WARTABANJAR.COM, BANJARMASIN-Angka kasus penularan virus COVID-19 di Kalimantan Selatan akhir-akhir ini menurun.

Meski demikian, Penjabat Gubernur Kalimantan Selatan, Safrizal mengingatkan masyarakat agar tidak terkecoh angka kasus COVID-19 yang cenderung turun tersebut.

Dia mengatakan dari angka memang melandai atau menurun, namun bukan berarti penularan tak terjadi lagi.

"Tetap waspada karena pandemi masih terus mengancam jika kita lengah dan mengabaikan protokol kesehatan," katanya di Banjarmasin, Selasa (22/6/2021).

Kewaspadaan dari seluruh masyarakat pun dituntut lebih tinggi lagi mengingat adanya penyebaran COVID-19 varian delta yang saat ini mewabah di Pulau Jawa.

Menurutnya, wilayah Kalsel sangatlah terbuka seperti penerbangan dari rute sejumlah bandara di Pulau Jawa ke Bandara Internasional Syamsudin Noor Banjarmasin dan sebaliknya.

Penerapan protokol kesehatan harus lebih diperketat melalui penerapan Pemberlakuan Pembatasan Kegiatan Masyarakat skala Mikro (PPKM Mikro) yang implementatif dengan monitoring dan pengawasan ketat.

Diaa sudah meminta bupati dan walikota agar kampanye prokes terus digelorakan.

Begitu juga penegakan aturan PPKM Mikro harus dipastikan berjalan maksimal dan dipatuhi masyarakat.

Di sisi lain, dia juga menginstruksikan agar 13 wilayah di Kalsel dapat meningkatkan testing COVID-19 serta percepatan vaksinasi bagi seluruh sasaran yang ditargetkan agar kekebalan komunal dapat terwujud.

"Ayo bagi masyarakat yang belum divaksin silahkan datang ke lokasi digelarnya vaksinasi. Hampir setiap hari sekarang diadakan pemberian vaksin COVID-19," tandasnya.

Disinggung tentang kebijakan penguncian wilayah alias lockdown, menurutnya belum diberlakukan lantaran tidak ada zona merah.

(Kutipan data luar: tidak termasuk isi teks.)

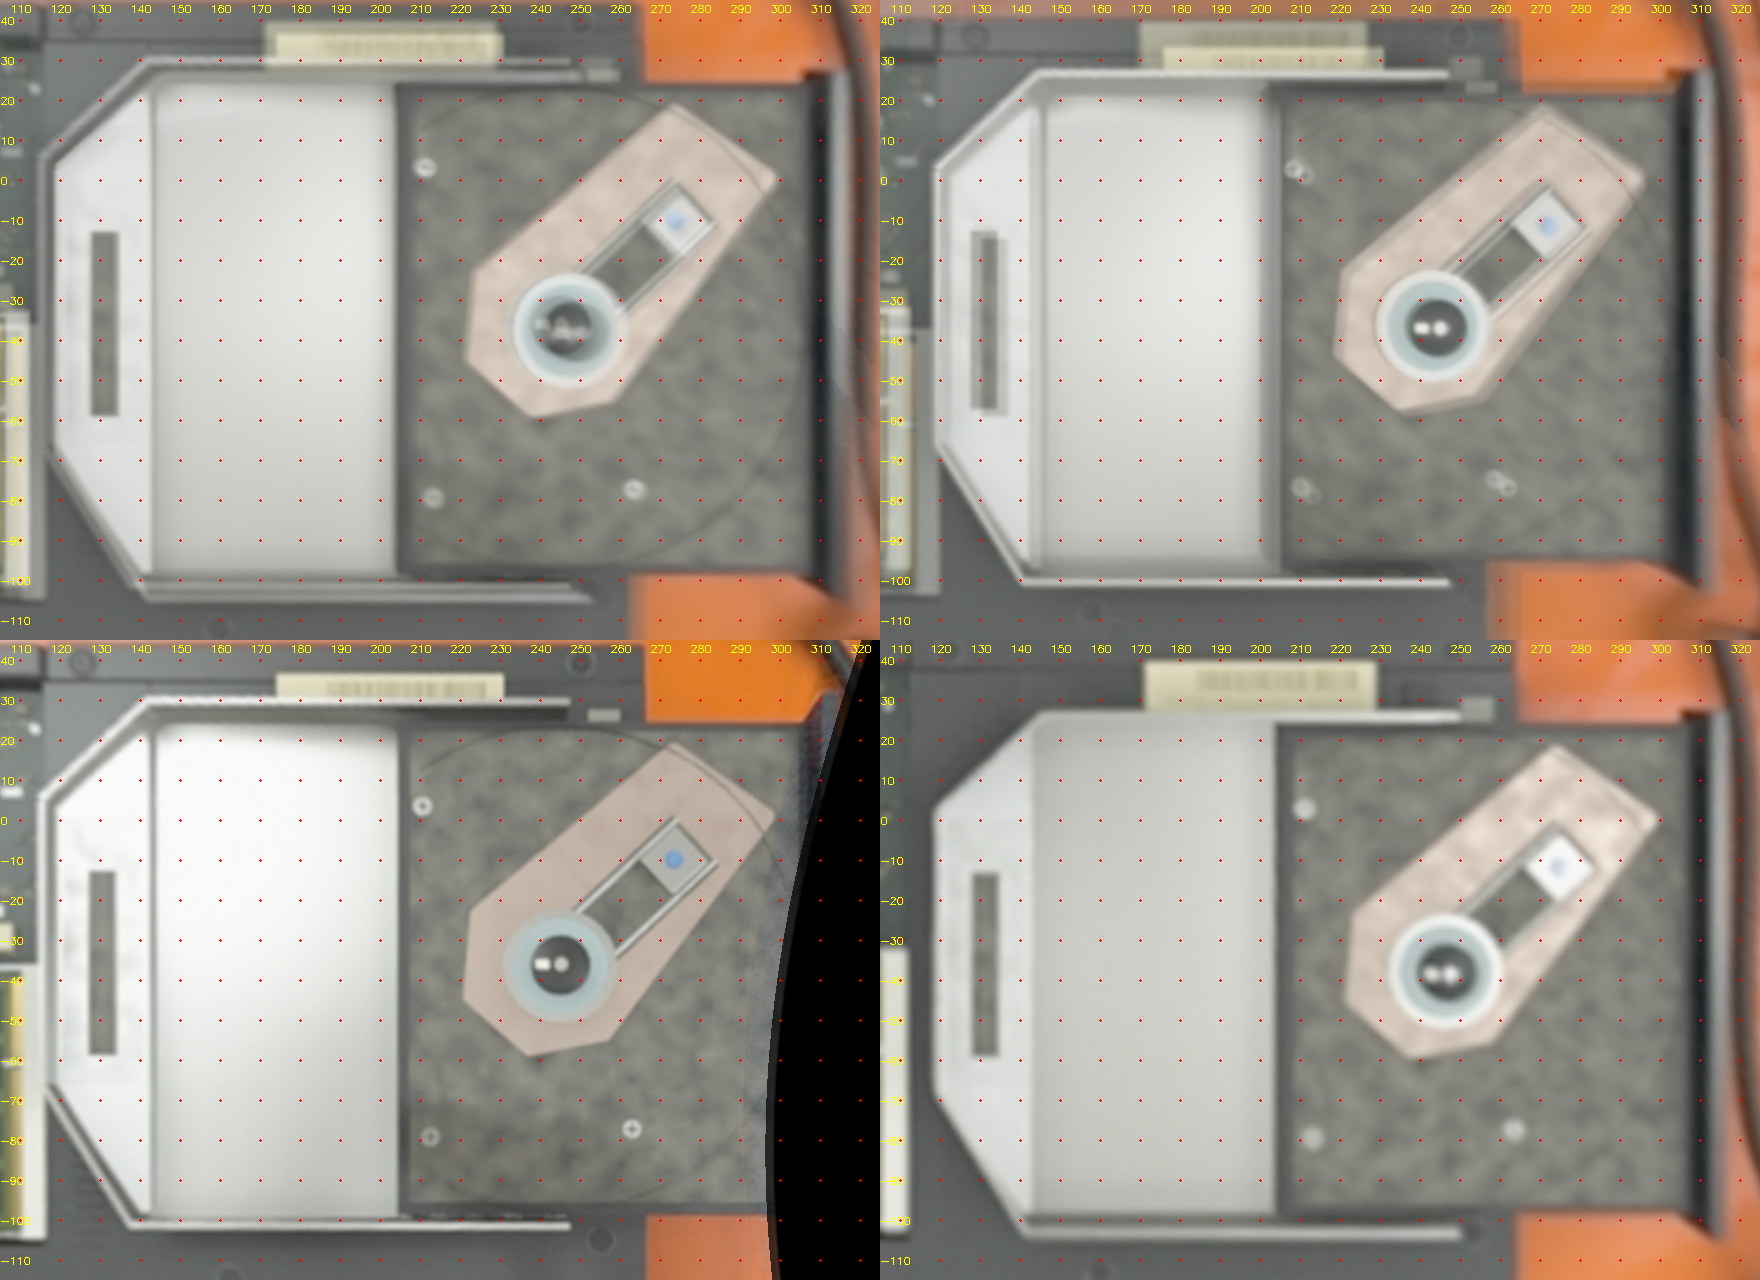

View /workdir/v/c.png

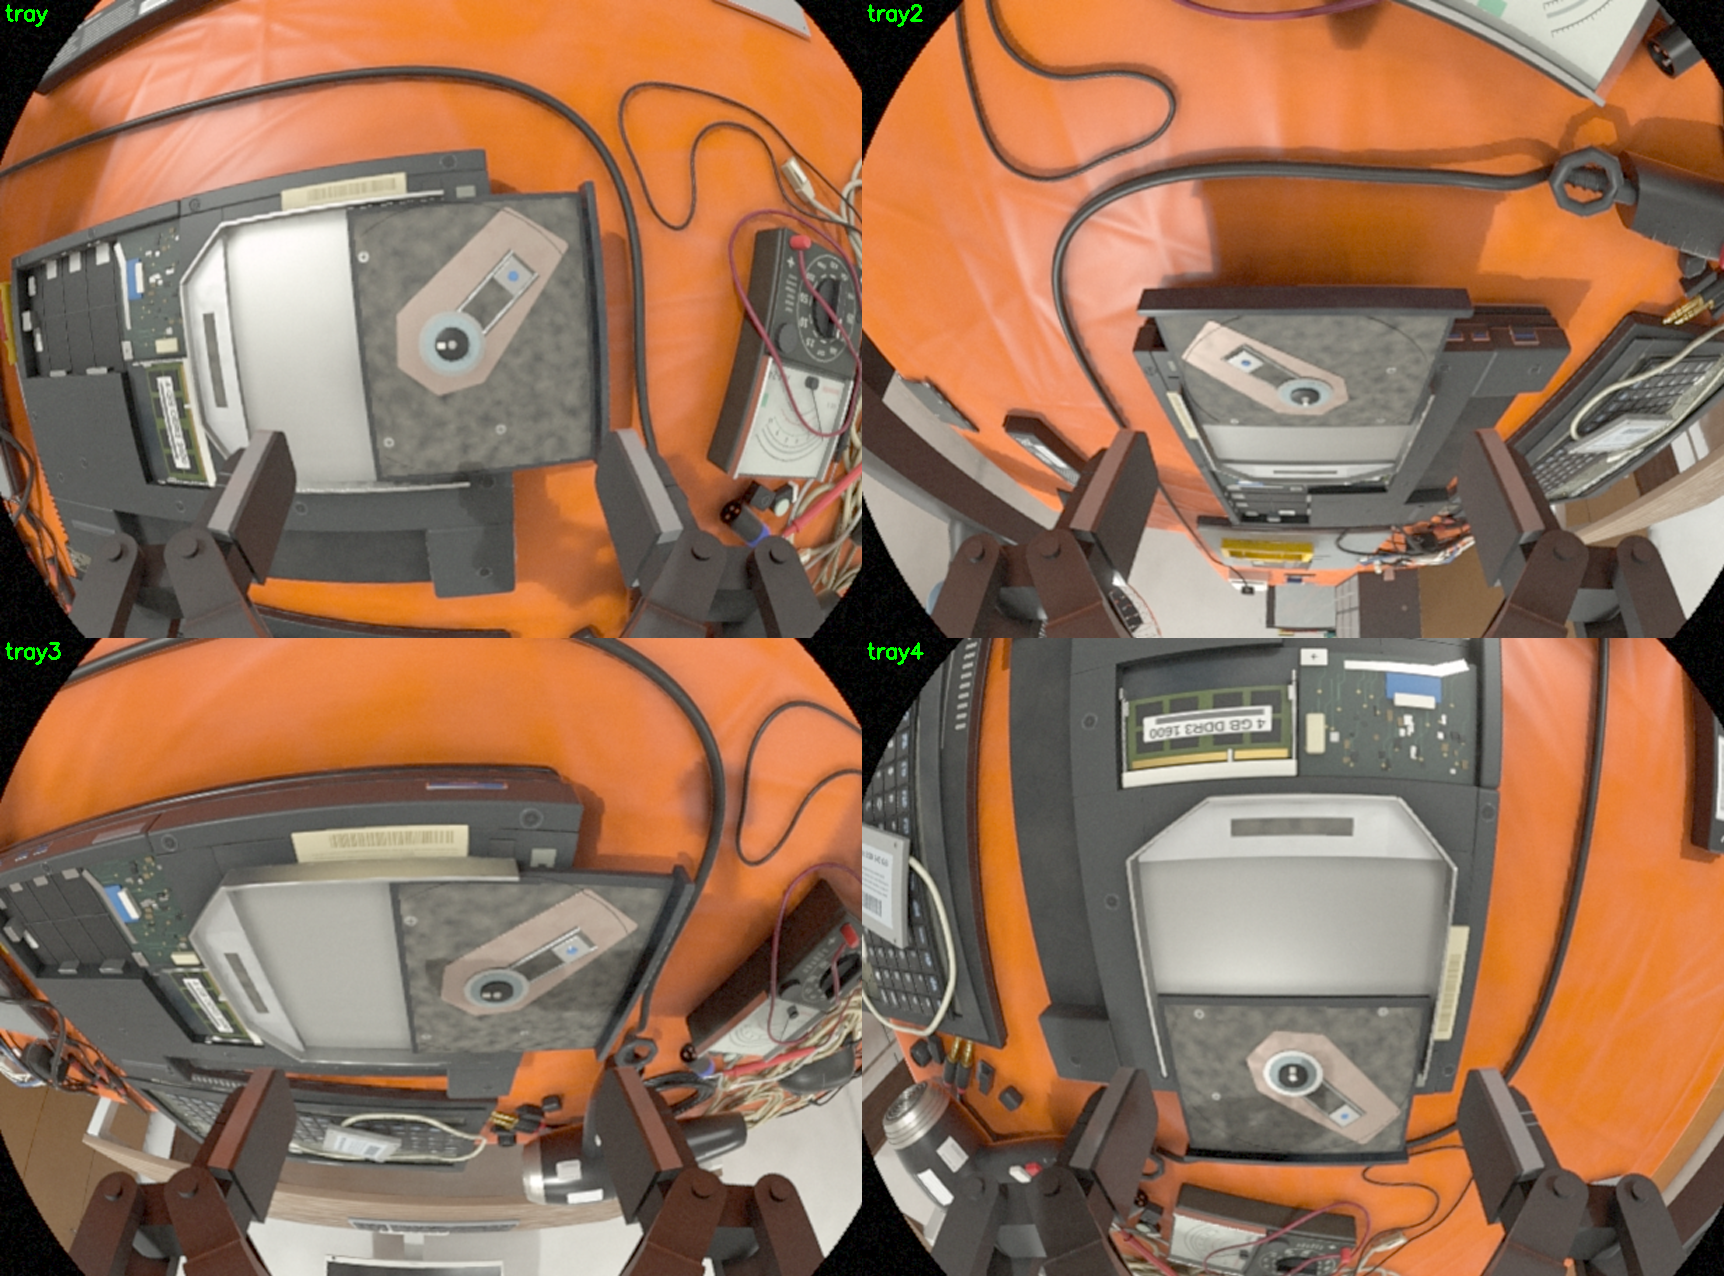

Meski begitu, jika ternyata ada peningkatan kasus COVID-19 secara signifikan pada satu lokasi misal kelurahan atau kecamatan, maka langkah karantina wilayah secara terbatas bakal diambil dan paket bantuan sosial pun disiapkan.

Berdasarkan data terbaru kasus COVID-19 di Kalimantan Selatan yang dipublikasikan Dinas Kesehatan setempat pertanggal 21 Juni 2021,total sudah ada 35.570 orang positif terpapar COVID-19, terdiri dari 625 pasien masih dalam perawatan, 33.892 pasien sembuh dan 1.053 meninggal dunia.